In this episode of the LGA Lighthouse, Family Enterprise Coaches and Advisors, Sharon Duguid and Psychologist Wendy Ulaszek, discuss the benefits, techniques, and challenges of coaching and mentorship in the family business, including:

  • Signs that someone is ready to be coached or mentored, and embracing the potential value each intervention can bring to family business leaders. Maturity and an open mindset play a big part in an individual’s ability to be effectively coached or mentored, but so does the personality, experience, and the training of the chosen Coach.
  • Succession planning and generational transitions of a family business pose extra sensitive challenges to enterprising families. Coaching the next generation of leaders as they enter critical operating and governing roles grows and leverages the human social capital of the business family. Coaches often become a valuable, objective resource for emerging family business leaders, a trusted confidante to help them on their leadership development journey.
  • Why it can be challenging for owners to mentor or coach their own children. All feedback is a gift, but it can be difficult for operating owners to receive constructive feedback from family – it can be equally difficult for non-family managers to provide honest feedback to family managing owners. Coaches use online feedback tools, such as the LGA 360 for Family Business Leaders, to deliver confidential feedback about leaders’ strengths and opportunities to develop. And then the Coach works with the Coachee to turn the feedback into a growth-oriented action plan.
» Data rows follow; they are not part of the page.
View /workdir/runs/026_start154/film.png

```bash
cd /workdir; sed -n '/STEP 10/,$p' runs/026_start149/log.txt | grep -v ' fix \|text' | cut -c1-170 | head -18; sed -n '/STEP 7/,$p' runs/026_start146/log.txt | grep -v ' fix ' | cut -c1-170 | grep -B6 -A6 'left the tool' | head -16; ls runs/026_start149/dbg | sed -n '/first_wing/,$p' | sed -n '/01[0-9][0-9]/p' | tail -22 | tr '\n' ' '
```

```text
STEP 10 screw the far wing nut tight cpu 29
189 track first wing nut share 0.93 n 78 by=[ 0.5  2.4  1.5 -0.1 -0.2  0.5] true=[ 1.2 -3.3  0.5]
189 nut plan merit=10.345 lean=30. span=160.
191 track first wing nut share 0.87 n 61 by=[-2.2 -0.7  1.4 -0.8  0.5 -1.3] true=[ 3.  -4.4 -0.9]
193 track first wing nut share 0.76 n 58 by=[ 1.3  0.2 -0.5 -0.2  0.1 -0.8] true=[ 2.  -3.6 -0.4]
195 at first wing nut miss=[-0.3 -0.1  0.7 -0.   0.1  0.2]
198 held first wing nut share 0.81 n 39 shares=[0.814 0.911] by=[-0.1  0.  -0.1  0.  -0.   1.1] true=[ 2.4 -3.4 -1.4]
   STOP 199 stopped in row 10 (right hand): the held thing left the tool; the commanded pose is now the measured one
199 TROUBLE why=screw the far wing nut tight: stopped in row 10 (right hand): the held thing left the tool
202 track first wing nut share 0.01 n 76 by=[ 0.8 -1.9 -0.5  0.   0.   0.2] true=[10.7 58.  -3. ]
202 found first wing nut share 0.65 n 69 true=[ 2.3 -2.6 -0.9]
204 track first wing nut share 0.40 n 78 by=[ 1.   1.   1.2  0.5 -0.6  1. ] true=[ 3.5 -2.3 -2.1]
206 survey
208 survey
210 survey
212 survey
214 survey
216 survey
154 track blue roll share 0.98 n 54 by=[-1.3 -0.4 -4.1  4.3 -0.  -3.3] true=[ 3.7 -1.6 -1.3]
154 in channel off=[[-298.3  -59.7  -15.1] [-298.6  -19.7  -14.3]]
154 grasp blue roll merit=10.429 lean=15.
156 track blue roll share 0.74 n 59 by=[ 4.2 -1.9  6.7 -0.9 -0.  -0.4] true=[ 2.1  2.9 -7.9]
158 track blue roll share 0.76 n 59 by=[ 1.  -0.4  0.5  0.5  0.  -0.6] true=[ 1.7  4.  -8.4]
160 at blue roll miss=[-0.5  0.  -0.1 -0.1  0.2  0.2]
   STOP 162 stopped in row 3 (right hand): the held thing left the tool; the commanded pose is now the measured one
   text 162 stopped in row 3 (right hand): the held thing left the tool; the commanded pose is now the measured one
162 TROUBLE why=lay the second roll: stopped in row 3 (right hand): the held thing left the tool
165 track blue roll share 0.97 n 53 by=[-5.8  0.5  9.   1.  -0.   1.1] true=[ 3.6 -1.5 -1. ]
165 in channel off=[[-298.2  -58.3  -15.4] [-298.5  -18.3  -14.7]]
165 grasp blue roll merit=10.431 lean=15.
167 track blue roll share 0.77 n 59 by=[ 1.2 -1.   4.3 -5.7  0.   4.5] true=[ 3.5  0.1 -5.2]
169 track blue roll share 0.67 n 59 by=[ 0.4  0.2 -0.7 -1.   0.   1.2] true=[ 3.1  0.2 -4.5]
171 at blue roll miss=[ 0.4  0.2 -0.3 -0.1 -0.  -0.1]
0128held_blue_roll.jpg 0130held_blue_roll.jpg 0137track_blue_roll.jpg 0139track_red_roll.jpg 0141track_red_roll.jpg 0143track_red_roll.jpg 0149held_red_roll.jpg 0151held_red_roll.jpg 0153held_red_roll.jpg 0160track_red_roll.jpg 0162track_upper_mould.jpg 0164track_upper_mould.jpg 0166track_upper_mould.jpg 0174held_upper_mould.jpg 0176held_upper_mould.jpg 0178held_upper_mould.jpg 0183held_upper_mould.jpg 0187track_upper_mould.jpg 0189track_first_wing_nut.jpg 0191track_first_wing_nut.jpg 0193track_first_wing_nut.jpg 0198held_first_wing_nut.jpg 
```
  • The reluctance that some have toward being coached and how they can overcome that resistance. The coaching relationship needs to be confidential to foster trust; sessions often involve private dilemmas and working through situational challenges. It is important for the Coach to maintain the right balance, to create a safe space that allows individuals to build on their strengths and to discuss their vulnerabilities, or their behaviors that need to change.
  • Generational coaching is powerful – it incorporates both personalized 1:1 coaching and peer cousin coaching; the LGA 6-month coaching programs allows 4th, 5th, and 6th generations of cousins to develop relationships with one another, to know one another in the expanding Family Assembly and family business governance rooms. They come to a better understanding of one another, and of the impact of family dynamics as they work together in their multi-generational shareholder and family business roles.
  • Identifying realistic outcomes and coaching strategies that support success. Coaching begins with a frank, rigorous conversation around goals and objectives and then builds the activities that will help individuals achieve those aspirational targets.
  • Knowing the limits of what coaching can accomplish and understanding the difference between coaching issues and mental health issues. The COVID-19 Pandemic, in particular, exposes the need for Coaches to keep a vigilant eye on their Coachees and to ensure that they have the resources and support they need.

Establishing a strong, open coaching relationship is as important as the coaching process itself. Trust, comfort level, straightforward communication, and even a sense of humor can be key considerations when selecting a Coach or an industry-related mentor. For family business members, an objective Coach who understands the challenges of the entire family enterprise system makes for a compelling choice; one should choose wisely. At its core, coaching is about leadership development and change; finding someone who can effectively challenge you to change may be the most important factor of all.